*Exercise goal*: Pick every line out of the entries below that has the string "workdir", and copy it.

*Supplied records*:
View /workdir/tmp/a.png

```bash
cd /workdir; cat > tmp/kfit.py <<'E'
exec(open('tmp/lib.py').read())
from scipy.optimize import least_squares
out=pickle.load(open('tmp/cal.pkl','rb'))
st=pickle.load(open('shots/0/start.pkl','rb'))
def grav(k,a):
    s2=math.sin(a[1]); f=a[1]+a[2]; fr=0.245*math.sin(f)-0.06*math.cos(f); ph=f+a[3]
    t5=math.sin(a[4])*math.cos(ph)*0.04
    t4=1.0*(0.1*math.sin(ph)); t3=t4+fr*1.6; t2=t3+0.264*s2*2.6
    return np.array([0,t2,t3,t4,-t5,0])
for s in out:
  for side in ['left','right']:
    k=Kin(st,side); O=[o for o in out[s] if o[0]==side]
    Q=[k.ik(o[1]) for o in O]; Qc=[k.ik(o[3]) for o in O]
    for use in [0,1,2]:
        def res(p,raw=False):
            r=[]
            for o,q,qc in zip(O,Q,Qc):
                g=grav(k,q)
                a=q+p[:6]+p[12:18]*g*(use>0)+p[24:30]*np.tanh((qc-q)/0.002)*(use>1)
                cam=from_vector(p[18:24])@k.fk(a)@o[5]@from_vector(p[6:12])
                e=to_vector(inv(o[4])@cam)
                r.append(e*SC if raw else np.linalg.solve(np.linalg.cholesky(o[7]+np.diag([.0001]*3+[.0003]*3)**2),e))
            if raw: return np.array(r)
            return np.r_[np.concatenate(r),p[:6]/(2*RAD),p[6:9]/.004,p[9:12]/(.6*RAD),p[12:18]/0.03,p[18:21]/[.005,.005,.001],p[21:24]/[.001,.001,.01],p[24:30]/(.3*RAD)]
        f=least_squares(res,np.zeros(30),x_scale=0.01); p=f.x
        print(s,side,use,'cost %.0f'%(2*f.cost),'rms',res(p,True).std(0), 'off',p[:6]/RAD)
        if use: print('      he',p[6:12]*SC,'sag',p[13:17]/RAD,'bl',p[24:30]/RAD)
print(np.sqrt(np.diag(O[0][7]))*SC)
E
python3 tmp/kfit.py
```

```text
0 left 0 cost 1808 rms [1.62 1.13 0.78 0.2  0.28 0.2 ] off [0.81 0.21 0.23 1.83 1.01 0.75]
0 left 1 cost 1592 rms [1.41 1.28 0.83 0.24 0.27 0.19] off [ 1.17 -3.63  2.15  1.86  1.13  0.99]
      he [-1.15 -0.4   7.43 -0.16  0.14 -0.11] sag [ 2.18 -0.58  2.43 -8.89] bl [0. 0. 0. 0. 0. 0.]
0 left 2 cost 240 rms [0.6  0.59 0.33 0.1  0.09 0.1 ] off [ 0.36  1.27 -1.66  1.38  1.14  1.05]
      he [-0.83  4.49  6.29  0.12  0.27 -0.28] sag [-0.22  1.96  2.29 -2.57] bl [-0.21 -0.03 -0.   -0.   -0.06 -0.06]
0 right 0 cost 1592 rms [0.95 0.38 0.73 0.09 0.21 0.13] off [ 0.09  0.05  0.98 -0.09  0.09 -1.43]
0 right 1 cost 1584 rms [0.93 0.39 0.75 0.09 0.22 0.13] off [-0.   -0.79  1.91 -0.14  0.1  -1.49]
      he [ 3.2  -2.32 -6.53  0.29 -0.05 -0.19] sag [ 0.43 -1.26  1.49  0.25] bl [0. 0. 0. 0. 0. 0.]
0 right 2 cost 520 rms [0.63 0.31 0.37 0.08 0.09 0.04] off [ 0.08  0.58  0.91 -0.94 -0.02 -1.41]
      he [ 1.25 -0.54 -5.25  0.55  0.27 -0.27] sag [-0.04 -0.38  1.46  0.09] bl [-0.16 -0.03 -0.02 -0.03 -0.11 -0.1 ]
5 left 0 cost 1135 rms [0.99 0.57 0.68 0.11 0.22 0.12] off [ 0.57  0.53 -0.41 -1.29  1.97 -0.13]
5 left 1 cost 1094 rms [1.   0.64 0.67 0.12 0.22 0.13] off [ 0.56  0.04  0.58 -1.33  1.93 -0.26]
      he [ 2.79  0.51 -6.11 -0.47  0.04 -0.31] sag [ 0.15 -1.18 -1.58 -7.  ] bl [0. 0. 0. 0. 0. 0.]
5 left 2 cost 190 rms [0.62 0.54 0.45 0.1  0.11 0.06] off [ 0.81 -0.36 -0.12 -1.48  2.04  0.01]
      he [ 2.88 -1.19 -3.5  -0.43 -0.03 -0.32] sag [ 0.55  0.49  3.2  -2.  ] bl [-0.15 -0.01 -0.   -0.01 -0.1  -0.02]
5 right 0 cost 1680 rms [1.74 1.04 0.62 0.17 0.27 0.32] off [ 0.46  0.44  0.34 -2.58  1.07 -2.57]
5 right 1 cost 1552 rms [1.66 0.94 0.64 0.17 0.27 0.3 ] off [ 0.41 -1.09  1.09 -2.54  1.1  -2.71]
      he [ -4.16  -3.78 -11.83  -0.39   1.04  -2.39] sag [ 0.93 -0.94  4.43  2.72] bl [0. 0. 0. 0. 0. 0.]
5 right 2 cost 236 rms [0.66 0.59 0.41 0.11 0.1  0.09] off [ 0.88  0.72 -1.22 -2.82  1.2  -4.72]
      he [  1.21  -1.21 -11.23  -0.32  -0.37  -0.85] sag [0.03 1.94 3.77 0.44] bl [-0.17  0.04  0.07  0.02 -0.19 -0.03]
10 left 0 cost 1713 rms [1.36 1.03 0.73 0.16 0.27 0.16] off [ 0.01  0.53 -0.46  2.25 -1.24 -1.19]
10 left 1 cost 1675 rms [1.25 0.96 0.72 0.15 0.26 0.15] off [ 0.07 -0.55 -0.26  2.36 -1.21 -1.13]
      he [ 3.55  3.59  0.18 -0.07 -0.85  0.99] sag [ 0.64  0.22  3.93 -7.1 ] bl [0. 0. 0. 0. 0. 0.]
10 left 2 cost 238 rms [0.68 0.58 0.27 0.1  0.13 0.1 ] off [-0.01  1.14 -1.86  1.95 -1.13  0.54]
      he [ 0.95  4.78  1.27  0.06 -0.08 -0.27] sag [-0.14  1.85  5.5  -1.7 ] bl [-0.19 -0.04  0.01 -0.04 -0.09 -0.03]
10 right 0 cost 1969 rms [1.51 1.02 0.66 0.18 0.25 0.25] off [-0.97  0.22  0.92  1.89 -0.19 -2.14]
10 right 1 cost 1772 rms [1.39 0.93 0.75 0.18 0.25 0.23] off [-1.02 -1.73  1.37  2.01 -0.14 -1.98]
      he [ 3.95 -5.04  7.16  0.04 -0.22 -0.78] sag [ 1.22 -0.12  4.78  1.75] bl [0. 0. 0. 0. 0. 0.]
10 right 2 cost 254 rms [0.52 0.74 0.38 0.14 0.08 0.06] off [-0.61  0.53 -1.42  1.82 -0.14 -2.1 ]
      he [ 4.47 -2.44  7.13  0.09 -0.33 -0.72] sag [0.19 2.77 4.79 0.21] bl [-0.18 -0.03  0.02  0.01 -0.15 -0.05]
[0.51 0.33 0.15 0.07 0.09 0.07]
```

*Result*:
View /workdir/tmp/a.png
cd /workdir; cat > tmp/kfit.py <<'E'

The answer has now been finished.